The locals are not accepting of leopards in civil spaces and according to Sajane, the highest priority is "to change the mindset of the people". According to him, his district doesn’t have any recorded incidents of leopards attacking human beings, and claims that "it doesn’t happen". Leopards focus on the easy prey they find in civilisation, including stray dogs, goats and calves. The only solution to this problem, according to Sajane, is making people aware that "they are also animals and human beings are also animals", and that "we have to live along with them".
Bhate says that while the forest department’s wildlife wing conducts a regular census, the territorial wing doesn’t have such records for other areas. They "don’t have any records of how many leopards are roaming outside the protected area". Bhate feels that "in the near future, this is going to cause a big havoc", and that immediate expert attention is required to bring order to the situation.
According to Sajane, awareness is the main concern of the government, besides setting up rapid response teams.
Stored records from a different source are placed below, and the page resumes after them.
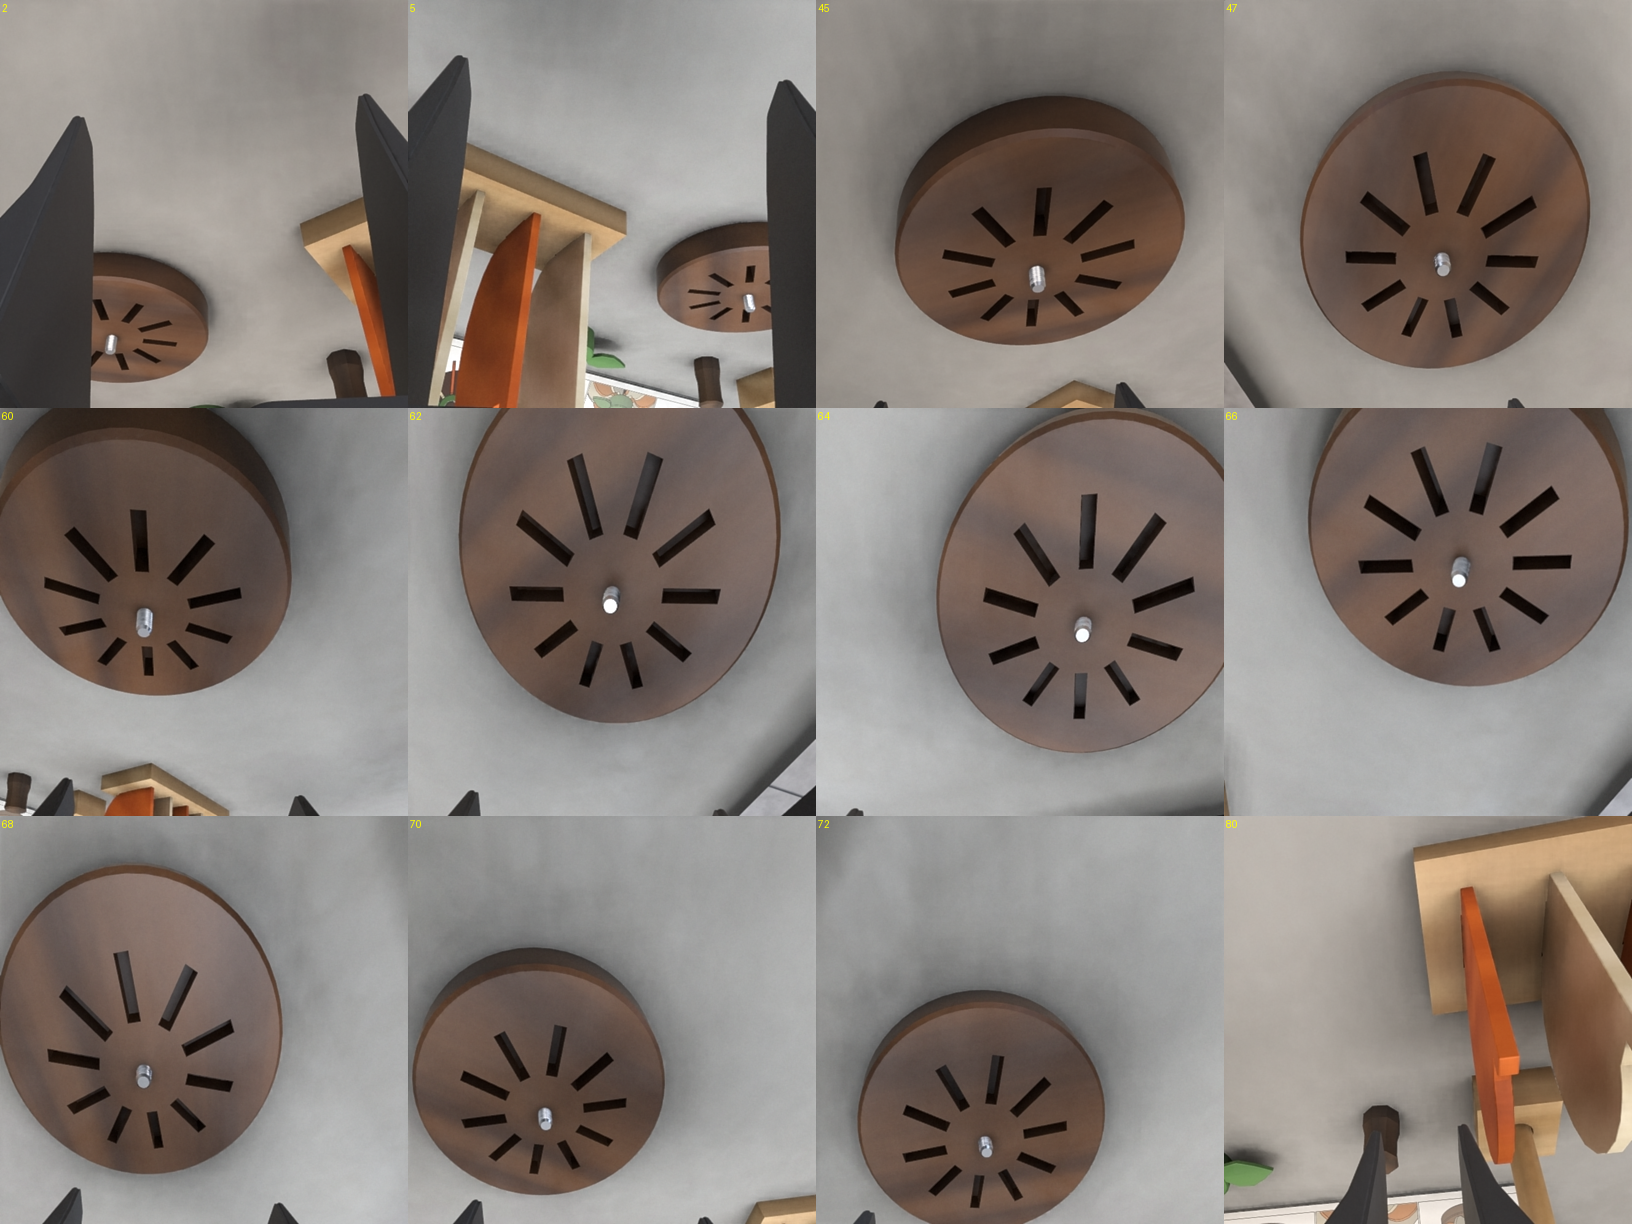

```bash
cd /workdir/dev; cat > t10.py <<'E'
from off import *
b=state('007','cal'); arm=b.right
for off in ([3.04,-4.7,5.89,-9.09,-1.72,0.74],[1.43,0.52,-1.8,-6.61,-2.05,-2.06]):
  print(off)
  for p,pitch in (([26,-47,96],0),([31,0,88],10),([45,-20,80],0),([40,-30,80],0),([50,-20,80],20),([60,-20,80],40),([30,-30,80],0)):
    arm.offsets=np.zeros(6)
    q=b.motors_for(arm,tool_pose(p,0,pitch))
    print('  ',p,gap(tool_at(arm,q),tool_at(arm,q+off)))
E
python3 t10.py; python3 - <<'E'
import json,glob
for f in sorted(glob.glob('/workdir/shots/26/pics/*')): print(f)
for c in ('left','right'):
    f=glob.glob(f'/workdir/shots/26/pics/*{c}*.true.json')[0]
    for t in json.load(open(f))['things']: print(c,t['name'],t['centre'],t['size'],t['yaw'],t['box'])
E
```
When an incident such as this is recorded, a team strives to get there within an hour, and they have the training to capture such leopards if the need arises. Without modern equipment like tranquiliser guns, the officials are doing their best with the limited infrastructure.
Wildlife laws are being implemented more strictly more and punishment is guaranteed. "We are getting results", says Sajane, and adds that "the forest department is very positive", doing their duty and having accepted the fact that changing someone’s mindset isn’t something they are going to achieve in a day or even a year, but might well take generations.
While people are sometimes rescuing and helping trapped animals, such wildlife attacks have been reported before, attesting to the rising human-animal conflict and highlighting the need for the urgent spread of awareness.